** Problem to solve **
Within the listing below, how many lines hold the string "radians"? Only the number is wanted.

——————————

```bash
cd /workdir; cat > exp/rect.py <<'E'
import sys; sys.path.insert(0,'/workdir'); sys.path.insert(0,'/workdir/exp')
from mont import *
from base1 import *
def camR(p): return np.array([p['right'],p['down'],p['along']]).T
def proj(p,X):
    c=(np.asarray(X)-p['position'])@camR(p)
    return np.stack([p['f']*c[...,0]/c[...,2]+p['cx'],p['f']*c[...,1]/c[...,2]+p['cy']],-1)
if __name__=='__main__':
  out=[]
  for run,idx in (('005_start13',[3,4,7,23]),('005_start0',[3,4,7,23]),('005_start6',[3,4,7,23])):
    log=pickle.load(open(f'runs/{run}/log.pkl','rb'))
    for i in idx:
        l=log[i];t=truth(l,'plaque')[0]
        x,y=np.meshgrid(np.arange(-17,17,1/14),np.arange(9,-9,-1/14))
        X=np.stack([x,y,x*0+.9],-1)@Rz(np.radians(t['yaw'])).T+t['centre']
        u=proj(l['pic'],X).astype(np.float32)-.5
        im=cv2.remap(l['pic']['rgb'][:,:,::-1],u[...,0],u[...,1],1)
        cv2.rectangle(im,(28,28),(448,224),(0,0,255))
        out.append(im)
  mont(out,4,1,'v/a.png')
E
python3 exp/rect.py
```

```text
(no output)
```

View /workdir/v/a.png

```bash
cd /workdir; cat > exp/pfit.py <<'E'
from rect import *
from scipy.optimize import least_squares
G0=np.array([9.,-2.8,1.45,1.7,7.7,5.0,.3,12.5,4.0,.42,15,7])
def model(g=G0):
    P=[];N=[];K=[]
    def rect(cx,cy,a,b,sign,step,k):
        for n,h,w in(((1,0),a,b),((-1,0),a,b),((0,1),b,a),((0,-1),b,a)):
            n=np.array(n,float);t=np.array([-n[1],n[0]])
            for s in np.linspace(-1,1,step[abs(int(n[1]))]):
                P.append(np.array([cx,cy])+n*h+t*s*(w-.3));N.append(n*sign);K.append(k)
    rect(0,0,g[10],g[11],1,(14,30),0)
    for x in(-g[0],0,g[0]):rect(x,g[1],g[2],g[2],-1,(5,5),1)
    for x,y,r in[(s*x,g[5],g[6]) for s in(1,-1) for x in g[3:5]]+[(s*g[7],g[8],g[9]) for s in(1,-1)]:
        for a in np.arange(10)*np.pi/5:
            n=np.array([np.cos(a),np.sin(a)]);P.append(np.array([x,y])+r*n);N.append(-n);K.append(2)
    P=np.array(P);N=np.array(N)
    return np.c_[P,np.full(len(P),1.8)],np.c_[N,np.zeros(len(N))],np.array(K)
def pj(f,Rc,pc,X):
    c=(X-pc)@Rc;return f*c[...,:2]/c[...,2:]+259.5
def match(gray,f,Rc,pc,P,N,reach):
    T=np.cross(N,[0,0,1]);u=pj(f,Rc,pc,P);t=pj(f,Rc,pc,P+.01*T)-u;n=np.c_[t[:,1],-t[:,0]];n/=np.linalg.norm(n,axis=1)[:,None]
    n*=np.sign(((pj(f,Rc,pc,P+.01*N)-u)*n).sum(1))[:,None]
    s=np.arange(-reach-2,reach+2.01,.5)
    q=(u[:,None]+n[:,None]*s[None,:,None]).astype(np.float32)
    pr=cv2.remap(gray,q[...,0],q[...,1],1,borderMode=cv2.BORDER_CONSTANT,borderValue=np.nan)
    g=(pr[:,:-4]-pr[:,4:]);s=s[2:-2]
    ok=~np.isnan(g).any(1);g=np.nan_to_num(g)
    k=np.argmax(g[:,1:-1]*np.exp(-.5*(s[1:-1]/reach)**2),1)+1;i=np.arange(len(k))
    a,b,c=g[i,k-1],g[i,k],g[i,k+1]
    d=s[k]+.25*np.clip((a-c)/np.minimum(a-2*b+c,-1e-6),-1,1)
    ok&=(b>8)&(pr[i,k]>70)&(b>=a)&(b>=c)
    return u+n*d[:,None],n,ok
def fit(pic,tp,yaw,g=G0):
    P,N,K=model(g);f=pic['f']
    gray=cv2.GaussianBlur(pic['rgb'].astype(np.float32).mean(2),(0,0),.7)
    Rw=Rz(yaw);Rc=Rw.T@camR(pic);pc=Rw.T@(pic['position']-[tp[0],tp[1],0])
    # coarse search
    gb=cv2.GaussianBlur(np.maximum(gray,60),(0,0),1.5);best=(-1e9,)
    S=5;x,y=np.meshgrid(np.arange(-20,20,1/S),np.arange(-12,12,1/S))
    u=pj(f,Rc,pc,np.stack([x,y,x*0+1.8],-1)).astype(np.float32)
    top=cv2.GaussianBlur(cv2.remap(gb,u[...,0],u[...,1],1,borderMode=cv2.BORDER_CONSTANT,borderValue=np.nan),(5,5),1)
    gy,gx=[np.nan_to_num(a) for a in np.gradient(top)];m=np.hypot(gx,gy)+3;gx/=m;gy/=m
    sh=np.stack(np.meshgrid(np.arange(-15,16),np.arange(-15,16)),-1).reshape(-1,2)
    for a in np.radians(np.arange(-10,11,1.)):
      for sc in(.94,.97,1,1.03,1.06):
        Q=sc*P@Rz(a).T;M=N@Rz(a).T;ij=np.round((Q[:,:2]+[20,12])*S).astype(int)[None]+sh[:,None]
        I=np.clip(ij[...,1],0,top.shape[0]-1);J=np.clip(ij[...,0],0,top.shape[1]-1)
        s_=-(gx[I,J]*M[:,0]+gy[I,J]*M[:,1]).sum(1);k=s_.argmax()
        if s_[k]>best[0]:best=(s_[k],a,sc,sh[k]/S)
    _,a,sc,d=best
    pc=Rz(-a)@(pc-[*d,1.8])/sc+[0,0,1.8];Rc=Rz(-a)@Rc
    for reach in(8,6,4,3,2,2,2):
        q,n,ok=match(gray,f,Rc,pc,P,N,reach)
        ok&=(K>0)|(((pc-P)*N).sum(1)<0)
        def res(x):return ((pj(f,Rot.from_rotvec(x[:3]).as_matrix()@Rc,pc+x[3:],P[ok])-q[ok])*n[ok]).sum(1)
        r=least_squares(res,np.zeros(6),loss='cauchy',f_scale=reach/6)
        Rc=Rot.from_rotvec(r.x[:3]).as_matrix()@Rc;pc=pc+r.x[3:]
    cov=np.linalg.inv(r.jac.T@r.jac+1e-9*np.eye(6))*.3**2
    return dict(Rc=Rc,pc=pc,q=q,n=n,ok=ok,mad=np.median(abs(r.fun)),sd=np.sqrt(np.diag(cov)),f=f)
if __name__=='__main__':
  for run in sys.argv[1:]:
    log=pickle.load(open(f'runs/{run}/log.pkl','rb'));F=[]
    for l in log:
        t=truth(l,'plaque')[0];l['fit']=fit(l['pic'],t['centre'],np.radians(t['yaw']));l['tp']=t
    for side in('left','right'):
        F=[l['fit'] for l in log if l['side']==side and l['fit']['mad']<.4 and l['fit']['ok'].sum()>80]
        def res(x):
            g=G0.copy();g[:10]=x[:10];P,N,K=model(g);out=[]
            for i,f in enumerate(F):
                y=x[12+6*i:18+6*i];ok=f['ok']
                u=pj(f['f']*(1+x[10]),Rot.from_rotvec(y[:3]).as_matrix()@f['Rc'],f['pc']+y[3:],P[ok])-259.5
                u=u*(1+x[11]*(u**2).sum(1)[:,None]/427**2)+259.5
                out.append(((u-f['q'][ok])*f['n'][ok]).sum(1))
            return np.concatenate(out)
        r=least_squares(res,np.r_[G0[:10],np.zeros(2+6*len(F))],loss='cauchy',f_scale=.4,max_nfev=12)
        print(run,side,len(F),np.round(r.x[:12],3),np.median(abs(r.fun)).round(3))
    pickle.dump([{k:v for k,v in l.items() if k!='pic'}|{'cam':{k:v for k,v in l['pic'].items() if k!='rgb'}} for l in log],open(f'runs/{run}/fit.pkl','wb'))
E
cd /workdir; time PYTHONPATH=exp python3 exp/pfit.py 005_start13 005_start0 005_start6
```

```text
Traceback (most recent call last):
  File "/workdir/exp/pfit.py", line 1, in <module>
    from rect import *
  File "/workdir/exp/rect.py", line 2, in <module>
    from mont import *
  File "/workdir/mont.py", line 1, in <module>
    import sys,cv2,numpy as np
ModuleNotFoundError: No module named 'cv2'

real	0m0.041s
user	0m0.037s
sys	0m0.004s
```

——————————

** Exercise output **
3